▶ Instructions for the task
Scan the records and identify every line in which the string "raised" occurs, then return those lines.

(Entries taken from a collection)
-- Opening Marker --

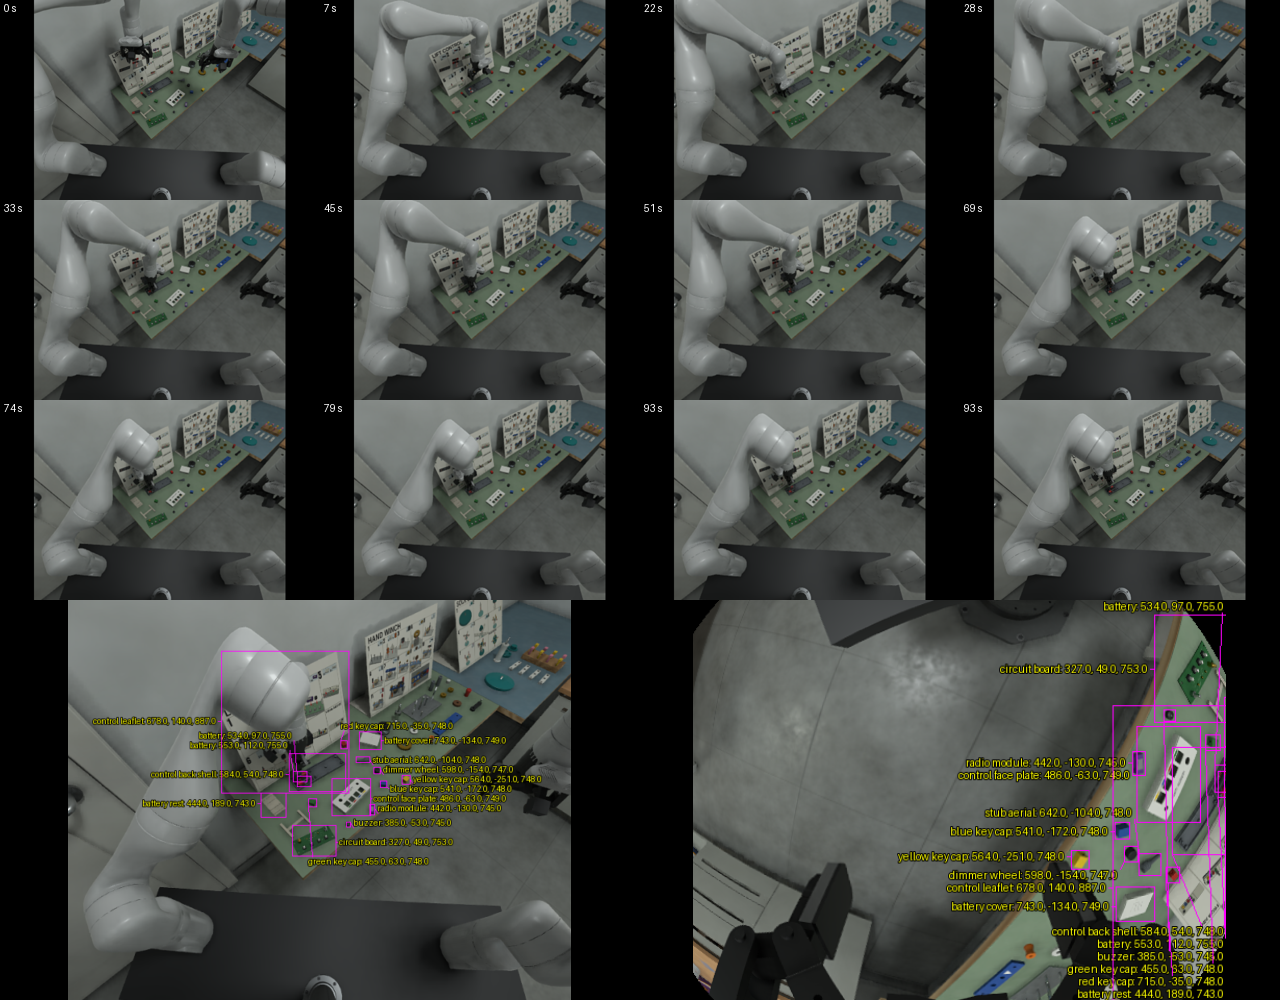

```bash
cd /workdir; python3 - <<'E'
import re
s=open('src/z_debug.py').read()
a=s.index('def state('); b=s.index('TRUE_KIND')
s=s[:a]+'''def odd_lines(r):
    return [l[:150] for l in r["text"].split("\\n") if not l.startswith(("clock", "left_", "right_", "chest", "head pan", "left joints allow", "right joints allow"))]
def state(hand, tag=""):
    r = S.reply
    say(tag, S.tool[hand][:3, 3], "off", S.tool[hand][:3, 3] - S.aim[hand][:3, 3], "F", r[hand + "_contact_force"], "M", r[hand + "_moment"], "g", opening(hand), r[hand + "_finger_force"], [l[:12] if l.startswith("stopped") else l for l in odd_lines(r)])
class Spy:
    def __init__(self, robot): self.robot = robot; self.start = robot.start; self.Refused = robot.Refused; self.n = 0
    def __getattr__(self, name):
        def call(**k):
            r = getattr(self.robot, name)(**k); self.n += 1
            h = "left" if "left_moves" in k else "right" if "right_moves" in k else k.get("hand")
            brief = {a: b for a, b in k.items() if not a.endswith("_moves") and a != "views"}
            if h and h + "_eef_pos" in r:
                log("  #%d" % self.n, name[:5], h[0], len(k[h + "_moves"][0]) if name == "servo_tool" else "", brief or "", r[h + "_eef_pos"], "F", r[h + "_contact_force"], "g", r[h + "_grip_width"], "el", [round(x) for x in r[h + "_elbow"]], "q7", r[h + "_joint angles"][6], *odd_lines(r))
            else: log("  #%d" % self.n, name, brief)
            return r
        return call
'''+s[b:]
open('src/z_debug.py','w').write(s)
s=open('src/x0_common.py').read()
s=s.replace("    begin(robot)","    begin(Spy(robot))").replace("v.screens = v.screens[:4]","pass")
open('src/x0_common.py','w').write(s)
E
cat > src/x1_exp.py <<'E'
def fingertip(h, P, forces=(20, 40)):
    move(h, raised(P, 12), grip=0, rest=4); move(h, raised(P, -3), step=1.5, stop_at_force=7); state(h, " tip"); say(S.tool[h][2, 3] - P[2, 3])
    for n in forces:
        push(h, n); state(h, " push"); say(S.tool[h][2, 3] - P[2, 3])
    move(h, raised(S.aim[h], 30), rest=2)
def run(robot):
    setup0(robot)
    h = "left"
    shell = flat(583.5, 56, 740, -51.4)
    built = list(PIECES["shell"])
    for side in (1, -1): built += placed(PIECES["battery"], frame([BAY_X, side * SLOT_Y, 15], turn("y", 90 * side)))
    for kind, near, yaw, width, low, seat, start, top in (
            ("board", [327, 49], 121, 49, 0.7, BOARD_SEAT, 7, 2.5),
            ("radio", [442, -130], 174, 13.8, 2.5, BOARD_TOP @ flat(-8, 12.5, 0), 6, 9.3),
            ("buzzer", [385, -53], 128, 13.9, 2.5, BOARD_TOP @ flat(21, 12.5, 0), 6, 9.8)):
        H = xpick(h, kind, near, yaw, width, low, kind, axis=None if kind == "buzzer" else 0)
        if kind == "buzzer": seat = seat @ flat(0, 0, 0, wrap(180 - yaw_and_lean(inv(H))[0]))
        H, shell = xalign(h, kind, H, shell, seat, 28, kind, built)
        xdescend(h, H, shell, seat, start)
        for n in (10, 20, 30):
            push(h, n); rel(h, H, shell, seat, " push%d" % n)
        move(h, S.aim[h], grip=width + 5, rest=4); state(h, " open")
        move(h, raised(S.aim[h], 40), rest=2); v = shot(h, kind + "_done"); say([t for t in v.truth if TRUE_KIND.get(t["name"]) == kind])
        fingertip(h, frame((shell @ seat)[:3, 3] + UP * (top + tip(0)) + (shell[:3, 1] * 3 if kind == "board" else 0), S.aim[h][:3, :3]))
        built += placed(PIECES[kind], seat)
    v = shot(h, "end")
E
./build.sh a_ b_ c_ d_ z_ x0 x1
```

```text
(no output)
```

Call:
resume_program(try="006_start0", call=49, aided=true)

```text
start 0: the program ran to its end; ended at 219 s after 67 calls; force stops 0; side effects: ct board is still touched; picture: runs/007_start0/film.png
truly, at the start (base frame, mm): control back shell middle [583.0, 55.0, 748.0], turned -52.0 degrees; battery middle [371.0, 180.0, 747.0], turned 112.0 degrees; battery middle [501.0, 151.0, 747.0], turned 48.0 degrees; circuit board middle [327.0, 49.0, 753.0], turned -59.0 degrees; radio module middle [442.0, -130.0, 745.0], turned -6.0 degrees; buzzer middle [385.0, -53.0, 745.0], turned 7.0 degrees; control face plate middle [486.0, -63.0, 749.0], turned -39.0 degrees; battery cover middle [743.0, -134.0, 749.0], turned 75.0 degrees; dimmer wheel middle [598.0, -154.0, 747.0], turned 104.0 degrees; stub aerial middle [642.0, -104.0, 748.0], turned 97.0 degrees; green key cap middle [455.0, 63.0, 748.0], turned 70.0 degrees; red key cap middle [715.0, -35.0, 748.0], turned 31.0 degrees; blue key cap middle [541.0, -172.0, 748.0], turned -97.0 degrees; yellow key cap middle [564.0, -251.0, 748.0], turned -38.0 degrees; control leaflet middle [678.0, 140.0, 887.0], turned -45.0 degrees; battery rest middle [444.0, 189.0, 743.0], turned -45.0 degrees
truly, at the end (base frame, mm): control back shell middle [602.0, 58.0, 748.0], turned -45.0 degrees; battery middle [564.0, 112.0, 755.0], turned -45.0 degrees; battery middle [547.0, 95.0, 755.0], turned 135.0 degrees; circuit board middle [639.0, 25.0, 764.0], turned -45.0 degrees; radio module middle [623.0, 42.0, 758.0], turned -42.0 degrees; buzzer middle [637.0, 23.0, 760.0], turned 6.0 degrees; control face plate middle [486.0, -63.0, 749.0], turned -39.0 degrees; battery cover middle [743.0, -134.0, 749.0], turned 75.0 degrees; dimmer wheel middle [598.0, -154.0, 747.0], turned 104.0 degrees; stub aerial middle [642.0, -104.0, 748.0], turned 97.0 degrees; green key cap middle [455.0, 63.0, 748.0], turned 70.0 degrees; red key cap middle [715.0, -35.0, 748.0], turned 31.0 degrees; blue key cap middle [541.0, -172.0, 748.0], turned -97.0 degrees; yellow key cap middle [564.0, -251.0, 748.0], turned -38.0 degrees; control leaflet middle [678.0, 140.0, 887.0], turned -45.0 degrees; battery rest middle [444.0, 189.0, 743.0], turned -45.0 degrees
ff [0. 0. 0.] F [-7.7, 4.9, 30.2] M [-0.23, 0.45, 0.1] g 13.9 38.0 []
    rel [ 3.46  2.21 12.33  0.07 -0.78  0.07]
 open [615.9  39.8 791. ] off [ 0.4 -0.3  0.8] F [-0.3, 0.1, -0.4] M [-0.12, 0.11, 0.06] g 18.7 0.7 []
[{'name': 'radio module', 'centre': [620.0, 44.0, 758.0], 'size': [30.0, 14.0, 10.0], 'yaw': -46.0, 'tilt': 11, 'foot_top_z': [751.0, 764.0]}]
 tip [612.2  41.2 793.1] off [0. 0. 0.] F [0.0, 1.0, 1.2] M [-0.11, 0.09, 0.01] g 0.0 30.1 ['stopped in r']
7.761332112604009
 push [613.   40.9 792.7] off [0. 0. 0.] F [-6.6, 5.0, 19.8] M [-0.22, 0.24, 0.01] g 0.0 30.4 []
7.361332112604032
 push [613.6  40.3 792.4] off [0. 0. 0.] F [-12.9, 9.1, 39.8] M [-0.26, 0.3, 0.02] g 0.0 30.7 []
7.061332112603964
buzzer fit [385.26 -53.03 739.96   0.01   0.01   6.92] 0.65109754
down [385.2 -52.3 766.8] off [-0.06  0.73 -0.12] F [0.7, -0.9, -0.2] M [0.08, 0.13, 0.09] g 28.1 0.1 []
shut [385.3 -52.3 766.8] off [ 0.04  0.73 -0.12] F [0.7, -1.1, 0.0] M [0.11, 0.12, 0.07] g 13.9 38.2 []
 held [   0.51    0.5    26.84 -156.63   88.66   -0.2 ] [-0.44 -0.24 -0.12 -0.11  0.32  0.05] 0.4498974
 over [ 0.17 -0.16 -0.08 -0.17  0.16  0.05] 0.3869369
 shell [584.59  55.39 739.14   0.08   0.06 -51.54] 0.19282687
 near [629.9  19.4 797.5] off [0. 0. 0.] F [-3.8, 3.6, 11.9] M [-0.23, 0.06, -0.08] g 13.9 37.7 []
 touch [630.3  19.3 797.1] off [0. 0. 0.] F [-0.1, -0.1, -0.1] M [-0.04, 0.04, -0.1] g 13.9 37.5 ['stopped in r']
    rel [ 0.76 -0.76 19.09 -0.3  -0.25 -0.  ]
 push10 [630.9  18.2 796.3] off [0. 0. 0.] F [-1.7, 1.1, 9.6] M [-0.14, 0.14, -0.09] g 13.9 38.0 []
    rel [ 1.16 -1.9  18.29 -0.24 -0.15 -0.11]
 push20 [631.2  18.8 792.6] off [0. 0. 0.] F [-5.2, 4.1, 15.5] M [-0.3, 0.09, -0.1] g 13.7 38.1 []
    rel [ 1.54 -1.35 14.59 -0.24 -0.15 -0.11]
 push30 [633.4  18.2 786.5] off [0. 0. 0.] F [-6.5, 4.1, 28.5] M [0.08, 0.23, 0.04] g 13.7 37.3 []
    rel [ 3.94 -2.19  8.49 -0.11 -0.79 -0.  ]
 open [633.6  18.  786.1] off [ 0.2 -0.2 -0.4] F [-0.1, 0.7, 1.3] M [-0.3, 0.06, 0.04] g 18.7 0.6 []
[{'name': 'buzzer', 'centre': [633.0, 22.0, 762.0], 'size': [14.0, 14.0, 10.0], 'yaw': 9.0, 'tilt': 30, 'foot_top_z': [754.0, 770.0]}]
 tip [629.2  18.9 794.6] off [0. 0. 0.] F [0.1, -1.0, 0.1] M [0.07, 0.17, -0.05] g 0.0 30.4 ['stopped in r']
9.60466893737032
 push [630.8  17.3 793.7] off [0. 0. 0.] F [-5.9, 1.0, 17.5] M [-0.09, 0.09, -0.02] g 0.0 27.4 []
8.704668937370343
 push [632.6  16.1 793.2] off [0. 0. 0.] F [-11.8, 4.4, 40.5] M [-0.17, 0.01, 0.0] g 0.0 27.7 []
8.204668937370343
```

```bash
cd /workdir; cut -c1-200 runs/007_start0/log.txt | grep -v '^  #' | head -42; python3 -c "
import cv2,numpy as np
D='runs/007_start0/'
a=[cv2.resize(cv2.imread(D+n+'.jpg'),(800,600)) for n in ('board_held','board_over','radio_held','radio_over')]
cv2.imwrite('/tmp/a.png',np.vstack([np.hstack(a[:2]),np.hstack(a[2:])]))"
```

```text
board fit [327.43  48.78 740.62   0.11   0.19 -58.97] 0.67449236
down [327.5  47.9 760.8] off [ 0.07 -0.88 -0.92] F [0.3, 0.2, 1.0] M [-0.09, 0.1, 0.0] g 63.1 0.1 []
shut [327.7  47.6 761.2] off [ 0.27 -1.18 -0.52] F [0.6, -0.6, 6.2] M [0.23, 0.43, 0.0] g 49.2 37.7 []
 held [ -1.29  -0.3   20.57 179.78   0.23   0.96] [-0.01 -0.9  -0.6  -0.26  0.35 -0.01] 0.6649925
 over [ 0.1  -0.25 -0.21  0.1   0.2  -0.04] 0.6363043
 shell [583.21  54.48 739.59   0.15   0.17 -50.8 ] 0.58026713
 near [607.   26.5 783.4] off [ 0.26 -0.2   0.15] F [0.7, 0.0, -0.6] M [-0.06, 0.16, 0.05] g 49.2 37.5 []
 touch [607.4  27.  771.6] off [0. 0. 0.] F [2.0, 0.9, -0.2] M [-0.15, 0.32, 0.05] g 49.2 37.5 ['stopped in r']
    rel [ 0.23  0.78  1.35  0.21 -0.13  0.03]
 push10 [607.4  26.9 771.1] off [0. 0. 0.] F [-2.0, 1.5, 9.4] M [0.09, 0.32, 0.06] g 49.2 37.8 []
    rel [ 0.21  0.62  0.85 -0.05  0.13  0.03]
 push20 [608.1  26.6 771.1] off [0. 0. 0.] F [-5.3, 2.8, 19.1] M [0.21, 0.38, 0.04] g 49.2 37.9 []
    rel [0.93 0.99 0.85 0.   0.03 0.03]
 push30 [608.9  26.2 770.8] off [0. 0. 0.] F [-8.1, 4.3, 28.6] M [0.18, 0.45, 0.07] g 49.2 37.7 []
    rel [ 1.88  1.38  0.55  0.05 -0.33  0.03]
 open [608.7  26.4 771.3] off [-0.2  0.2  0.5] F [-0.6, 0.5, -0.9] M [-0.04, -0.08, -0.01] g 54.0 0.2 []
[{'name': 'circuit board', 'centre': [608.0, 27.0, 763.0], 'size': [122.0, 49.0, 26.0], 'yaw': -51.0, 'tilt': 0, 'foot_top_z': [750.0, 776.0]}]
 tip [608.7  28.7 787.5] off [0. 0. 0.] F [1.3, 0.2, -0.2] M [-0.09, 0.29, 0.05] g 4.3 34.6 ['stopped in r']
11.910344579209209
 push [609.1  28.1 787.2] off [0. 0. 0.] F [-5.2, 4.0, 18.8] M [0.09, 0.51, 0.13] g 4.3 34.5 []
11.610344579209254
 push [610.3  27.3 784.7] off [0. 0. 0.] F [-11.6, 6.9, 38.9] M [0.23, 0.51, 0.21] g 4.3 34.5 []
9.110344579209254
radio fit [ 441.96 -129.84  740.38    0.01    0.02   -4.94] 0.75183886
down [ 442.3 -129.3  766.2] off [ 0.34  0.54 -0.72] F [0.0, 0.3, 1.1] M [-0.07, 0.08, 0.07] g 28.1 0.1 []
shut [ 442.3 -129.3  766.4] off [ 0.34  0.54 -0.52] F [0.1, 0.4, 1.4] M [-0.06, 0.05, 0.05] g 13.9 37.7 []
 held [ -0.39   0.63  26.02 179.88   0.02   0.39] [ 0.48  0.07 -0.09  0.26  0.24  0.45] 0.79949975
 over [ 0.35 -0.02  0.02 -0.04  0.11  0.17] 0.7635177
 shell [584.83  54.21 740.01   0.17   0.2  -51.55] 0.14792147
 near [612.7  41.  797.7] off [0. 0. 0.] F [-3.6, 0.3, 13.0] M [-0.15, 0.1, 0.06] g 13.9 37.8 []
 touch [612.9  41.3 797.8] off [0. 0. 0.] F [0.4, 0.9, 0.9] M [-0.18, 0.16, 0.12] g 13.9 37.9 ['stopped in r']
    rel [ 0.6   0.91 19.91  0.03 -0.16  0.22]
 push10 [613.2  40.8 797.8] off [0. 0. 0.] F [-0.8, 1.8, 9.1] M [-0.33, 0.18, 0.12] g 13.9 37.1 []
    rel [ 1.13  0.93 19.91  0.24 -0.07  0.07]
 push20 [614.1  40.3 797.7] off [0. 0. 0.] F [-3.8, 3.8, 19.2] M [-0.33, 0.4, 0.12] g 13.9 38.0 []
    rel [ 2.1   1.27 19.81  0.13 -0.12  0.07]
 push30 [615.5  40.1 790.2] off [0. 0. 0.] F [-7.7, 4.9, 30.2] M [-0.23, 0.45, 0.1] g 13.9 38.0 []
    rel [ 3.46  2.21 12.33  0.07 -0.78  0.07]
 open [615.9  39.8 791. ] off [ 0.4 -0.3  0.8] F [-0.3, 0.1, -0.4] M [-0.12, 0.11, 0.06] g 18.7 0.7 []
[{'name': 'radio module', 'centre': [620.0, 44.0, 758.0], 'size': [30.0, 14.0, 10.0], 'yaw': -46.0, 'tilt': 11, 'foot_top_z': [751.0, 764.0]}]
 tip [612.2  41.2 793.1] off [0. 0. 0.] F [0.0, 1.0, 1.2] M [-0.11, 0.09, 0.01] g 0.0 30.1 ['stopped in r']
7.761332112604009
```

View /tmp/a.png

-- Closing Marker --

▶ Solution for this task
    move(h, raised(P, 12), grip=0, rest=4); move(h, raised(P, -3), step=1.5, stop_at_force=7); state(h, " tip"); say(S.tool[h][2, 3] - P[2, 3])
    move(h, raised(S.aim[h], 30), rest=2)
        move(h, raised(S.aim[h], 40), rest=2); v = shot(h, kind + "_done"); say([t for t in v.truth if TRUE_KIND.get(t["name"]) == kind])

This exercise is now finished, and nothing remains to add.